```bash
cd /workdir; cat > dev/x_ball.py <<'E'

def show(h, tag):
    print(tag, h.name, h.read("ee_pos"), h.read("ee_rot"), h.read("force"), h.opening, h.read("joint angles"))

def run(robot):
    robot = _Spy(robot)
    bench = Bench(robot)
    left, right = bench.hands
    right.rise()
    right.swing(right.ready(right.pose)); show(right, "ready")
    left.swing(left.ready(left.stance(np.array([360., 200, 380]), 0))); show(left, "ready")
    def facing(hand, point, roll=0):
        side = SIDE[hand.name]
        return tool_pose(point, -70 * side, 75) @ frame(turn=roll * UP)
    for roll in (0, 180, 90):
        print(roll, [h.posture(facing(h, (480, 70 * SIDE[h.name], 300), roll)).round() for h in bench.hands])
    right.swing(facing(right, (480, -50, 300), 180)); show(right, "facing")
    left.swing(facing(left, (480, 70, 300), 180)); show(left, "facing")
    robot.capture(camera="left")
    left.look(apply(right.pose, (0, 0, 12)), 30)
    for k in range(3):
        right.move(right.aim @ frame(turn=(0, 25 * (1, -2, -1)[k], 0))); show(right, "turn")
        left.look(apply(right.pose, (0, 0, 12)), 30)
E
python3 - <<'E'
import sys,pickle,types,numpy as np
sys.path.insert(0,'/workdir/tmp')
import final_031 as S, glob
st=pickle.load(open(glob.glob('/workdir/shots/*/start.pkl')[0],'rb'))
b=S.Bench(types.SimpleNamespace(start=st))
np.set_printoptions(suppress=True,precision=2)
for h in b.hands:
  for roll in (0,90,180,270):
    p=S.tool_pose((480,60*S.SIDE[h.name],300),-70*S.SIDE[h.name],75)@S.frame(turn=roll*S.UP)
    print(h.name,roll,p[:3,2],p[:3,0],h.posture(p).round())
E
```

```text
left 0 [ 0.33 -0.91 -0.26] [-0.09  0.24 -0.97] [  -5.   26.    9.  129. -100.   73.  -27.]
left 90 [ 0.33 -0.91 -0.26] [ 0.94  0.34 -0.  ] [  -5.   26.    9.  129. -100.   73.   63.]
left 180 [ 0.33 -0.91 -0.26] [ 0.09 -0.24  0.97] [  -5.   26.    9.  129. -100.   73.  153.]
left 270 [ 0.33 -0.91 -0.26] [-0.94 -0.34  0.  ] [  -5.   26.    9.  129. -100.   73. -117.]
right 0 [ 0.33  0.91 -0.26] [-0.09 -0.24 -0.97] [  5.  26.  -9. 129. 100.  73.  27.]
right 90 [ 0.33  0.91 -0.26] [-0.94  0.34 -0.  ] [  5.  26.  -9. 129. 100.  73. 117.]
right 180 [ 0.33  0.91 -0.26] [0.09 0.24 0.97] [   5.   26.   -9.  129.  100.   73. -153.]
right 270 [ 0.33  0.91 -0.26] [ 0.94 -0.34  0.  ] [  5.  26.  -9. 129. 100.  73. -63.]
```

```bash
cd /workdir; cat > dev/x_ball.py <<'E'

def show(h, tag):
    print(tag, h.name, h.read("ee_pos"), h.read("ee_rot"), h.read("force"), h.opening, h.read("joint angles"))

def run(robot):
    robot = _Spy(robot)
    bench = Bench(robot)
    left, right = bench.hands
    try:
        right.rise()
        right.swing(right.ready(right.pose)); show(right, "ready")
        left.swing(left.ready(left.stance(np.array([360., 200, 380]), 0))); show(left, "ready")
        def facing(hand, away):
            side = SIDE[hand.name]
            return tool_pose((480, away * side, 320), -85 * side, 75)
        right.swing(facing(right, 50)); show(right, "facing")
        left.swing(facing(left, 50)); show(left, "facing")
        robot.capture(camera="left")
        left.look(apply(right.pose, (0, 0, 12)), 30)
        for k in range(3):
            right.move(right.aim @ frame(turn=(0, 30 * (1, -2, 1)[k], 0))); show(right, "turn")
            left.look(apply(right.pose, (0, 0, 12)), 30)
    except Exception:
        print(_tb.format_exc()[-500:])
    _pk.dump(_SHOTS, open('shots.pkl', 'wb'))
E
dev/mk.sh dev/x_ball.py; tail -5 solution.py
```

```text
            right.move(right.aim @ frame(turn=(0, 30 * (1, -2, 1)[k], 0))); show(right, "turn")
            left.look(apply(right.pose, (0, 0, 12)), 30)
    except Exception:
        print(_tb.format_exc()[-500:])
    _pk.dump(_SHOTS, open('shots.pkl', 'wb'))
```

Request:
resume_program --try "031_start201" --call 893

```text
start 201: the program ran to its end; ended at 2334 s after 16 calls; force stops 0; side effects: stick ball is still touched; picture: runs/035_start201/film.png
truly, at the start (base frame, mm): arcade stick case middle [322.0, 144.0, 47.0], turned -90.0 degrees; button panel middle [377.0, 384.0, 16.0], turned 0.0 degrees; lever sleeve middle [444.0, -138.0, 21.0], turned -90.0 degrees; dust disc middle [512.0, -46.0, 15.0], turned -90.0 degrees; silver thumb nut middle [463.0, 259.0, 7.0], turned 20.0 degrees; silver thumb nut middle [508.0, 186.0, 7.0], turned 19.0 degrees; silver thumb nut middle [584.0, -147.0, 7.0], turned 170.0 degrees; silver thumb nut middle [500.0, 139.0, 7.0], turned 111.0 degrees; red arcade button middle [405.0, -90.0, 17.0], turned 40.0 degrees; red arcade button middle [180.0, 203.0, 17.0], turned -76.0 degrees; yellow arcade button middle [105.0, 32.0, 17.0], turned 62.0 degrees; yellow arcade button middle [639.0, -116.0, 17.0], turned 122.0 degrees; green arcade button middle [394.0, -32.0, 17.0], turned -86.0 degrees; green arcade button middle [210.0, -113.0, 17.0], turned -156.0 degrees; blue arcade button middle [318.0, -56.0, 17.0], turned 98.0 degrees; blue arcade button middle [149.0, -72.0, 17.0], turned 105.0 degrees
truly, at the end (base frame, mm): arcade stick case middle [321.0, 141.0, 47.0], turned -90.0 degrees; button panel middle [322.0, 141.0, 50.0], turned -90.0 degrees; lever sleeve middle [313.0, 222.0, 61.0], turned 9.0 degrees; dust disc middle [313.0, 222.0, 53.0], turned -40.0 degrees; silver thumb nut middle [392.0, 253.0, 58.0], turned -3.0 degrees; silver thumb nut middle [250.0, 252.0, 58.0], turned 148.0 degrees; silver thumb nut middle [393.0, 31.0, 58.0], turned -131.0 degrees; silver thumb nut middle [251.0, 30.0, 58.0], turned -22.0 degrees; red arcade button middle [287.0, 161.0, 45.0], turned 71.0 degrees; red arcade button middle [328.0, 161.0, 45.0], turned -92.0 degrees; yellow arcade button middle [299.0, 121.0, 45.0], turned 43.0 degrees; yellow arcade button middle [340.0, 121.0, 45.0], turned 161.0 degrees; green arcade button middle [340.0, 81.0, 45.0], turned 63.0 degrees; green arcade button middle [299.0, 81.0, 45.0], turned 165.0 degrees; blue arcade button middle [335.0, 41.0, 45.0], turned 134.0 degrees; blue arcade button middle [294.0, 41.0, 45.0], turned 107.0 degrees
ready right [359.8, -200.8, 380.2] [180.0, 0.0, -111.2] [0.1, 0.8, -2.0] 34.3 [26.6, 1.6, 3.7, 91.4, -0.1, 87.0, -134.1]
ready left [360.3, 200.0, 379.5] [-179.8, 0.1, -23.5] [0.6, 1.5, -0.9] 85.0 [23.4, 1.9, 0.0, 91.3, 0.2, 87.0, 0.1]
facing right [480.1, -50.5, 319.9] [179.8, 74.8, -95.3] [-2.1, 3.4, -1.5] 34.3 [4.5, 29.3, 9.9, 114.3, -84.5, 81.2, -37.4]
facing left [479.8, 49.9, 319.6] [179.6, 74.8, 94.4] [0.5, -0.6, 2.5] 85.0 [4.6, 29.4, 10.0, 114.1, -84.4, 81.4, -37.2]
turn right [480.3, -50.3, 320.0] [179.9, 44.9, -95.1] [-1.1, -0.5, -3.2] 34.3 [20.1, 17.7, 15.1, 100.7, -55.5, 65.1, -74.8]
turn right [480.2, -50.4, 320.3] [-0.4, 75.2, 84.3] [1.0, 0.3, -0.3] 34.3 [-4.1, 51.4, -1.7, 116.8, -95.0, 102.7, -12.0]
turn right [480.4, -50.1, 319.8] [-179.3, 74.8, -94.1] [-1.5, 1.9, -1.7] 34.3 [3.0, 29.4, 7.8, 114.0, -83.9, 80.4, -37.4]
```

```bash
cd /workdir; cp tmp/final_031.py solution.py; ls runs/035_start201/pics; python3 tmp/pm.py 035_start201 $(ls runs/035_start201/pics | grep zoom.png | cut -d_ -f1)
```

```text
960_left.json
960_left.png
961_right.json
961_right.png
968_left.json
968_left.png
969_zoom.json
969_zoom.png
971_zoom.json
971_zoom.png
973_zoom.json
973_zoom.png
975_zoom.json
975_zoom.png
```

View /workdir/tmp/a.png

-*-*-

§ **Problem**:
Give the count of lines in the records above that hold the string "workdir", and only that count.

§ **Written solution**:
6